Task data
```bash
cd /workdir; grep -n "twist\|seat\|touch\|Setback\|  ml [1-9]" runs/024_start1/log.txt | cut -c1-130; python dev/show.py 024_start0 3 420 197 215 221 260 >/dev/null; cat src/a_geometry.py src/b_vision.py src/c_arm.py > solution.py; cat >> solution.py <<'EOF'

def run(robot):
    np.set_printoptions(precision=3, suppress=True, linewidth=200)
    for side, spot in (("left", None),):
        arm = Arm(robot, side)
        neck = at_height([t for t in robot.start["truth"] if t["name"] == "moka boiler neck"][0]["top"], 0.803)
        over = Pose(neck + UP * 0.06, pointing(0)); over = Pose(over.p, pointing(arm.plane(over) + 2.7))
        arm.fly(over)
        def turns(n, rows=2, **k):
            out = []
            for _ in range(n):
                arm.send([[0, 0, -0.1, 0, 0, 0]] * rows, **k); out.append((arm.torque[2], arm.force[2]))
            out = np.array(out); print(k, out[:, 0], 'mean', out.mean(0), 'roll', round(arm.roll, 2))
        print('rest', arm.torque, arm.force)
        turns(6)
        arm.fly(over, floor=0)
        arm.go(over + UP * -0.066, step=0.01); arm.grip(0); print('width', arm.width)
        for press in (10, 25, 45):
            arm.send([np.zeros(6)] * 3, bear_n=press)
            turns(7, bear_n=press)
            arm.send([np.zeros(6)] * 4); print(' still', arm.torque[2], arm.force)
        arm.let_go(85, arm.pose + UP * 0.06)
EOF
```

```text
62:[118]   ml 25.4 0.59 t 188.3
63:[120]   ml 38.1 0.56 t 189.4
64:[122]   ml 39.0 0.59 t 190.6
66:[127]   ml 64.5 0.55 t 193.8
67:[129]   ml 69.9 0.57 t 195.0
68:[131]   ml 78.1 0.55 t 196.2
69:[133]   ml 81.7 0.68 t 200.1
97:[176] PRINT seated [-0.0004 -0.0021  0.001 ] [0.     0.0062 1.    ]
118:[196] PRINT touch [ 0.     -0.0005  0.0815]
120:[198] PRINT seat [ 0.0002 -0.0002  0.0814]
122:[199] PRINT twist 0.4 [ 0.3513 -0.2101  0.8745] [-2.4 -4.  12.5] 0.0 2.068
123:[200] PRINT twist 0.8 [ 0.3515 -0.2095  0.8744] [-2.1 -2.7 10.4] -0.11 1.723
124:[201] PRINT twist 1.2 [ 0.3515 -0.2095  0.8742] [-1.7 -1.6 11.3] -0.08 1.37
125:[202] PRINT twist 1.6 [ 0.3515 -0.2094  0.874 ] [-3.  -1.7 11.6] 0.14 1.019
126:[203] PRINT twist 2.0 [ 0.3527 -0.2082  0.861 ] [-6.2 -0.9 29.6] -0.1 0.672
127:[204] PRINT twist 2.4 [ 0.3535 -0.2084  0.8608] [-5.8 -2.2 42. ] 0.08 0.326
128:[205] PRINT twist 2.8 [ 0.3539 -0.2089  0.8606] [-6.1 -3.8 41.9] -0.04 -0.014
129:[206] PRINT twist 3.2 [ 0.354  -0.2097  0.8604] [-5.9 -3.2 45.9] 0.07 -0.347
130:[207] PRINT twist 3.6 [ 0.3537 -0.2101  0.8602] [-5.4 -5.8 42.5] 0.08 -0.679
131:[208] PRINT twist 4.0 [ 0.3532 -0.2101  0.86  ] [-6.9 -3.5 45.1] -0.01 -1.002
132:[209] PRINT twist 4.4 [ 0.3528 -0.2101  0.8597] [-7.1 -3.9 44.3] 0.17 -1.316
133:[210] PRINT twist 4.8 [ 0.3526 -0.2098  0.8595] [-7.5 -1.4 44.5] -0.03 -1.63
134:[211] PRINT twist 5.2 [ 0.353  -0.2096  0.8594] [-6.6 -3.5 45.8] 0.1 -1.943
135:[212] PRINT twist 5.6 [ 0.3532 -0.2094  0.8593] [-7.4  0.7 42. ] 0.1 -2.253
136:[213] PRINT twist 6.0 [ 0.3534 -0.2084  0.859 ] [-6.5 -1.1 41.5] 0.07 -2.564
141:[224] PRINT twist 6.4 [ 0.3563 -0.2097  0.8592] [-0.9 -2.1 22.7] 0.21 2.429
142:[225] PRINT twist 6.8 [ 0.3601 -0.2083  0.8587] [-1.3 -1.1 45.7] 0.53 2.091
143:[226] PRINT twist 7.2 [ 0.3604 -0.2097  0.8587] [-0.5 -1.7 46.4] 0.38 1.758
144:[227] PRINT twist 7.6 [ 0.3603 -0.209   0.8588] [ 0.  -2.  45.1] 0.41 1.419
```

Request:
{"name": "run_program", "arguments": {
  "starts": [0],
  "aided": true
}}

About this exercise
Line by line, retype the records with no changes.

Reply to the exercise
```bash
cd /workdir; grep -n "twist\|seat\|touch\|Setback\|  ml [1-9]" runs/024_start1/log.txt | cut -c1-130; python dev/show.py 024_start0 3 420 197 215 221 260 >/dev/null; cat src/a_geometry.py src/b_vision.py src/c_arm.py > solution.py; cat >> solution.py <<'EOF'

def run(robot):
    np.set_printoptions(precision=3, suppress=True, linewidth=200)
    for side, spot in (("left", None),):
        arm = Arm(robot, side)
        neck = at_height([t for t in robot.start["truth"] if t["name"] == "moka boiler neck"][0]["top"], 0.803)
        over = Pose(neck + UP * 0.06, pointing(0)); over = Pose(over.p, pointing(arm.plane(over) + 2.7))
        arm.fly(over)
        def turns(n, rows=2, **k):
            out = []
            for _ in range(n):
                arm.send([[0, 0, -0.1, 0, 0, 0]] * rows, **k); out.append((arm.torque[2], arm.force[2]))
            out = np.array(out); print(k, out[:, 0], 'mean', out.mean(0), 'roll', round(arm.roll, 2))
        print('rest', arm.torque, arm.force)
        turns(6)
        arm.fly(over, floor=0)
        arm.go(over + UP * -0.066, step=0.01); arm.grip(0); print('width', arm.width)
        for press in (10, 25, 45):
            arm.send([np.zeros(6)] * 3, bear_n=press)
            turns(7, bear_n=press)
            arm.send([np.zeros(6)] * 4); print(' still', arm.torque[2], arm.force)
        arm.let_go(85, arm.pose + UP * 0.06)
EOF
```

```text
62:[118]   ml 25.4 0.59 t 188.3
63:[120]   ml 38.1 0.56 t 189.4
64:[122]   ml 39.0 0.59 t 190.6
66:[127]   ml 64.5 0.55 t 193.8
67:[129]   ml 69.9 0.57 t 195.0
68:[131]   ml 78.1 0.55 t 196.2
69:[133]   ml 81.7 0.68 t 200.1
97:[176] PRINT seated [-0.0004 -0.0021  0.001 ] [0.     0.0062 1.    ]
118:[196] PRINT touch [ 0.     -0.0005  0.0815]
120:[198] PRINT seat [ 0.0002 -0.0002  0.0814]
122:[199] PRINT twist 0.4 [ 0.3513 -0.2101  0.8745] [-2.4 -4.  12.5] 0.0 2.068
123:[200] PRINT twist 0.8 [ 0.3515 -0.2095  0.8744] [-2.1 -2.7 10.4] -0.11 1.723
124:[201] PRINT twist 1.2 [ 0.3515 -0.2095  0.8742] [-1.7 -1.6 11.3] -0.08 1.37
125:[202] PRINT twist 1.6 [ 0.3515 -0.2094  0.874 ] [-3.  -1.7 11.6] 0.14 1.019
126:[203] PRINT twist 2.0 [ 0.3527 -0.2082  0.861 ] [-6.2 -0.9 29.6] -0.1 0.672
127:[204] PRINT twist 2.4 [ 0.3535 -0.2084  0.8608] [-5.8 -2.2 42. ] 0.08 0.326
128:[205] PRINT twist 2.8 [ 0.3539 -0.2089  0.8606] [-6.1 -3.8 41.9] -0.04 -0.014
129:[206] PRINT twist 3.2 [ 0.354  -0.2097  0.8604] [-5.9 -3.2 45.9] 0.07 -0.347
130:[207] PRINT twist 3.6 [ 0.3537 -0.2101  0.8602] [-5.4 -5.8 42.5] 0.08 -0.679
131:[208] PRINT twist 4.0 [ 0.3532 -0.2101  0.86  ] [-6.9 -3.5 45.1] -0.01 -1.002
132:[209] PRINT twist 4.4 [ 0.3528 -0.2101  0.8597] [-7.1 -3.9 44.3] 0.17 -1.316
133:[210] PRINT twist 4.8 [ 0.3526 -0.2098  0.8595] [-7.5 -1.4 44.5] -0.03 -1.63
134:[211] PRINT twist 5.2 [ 0.353  -0.2096  0.8594] [-6.6 -3.5 45.8] 0.1 -1.943
135:[212] PRINT twist 5.6 [ 0.3532 -0.2094  0.8593] [-7.4  0.7 42. ] 0.1 -2.253
136:[213] PRINT twist 6.0 [ 0.3534 -0.2084  0.859 ] [-6.5 -1.1 41.5] 0.07 -2.564
141:[224] PRINT twist 6.4 [ 0.3563 -0.2097  0.8592] [-0.9 -2.1 22.7] 0.21 2.429
142:[225] PRINT twist 6.8 [ 0.3601 -0.2083  0.8587] [-1.3 -1.1 45.7] 0.53 2.091
143:[226] PRINT twist 7.2 [ 0.3604 -0.2097  0.8587] [-0.5 -1.7 46.4] 0.38 1.758
144:[227] PRINT twist 7.6 [ 0.3603 -0.209   0.8588] [ 0.  -2.  45.1] 0.41 1.419
```

Request:
{"name": "run_program", "arguments": {
  "starts": [0],
  "aided": true
}}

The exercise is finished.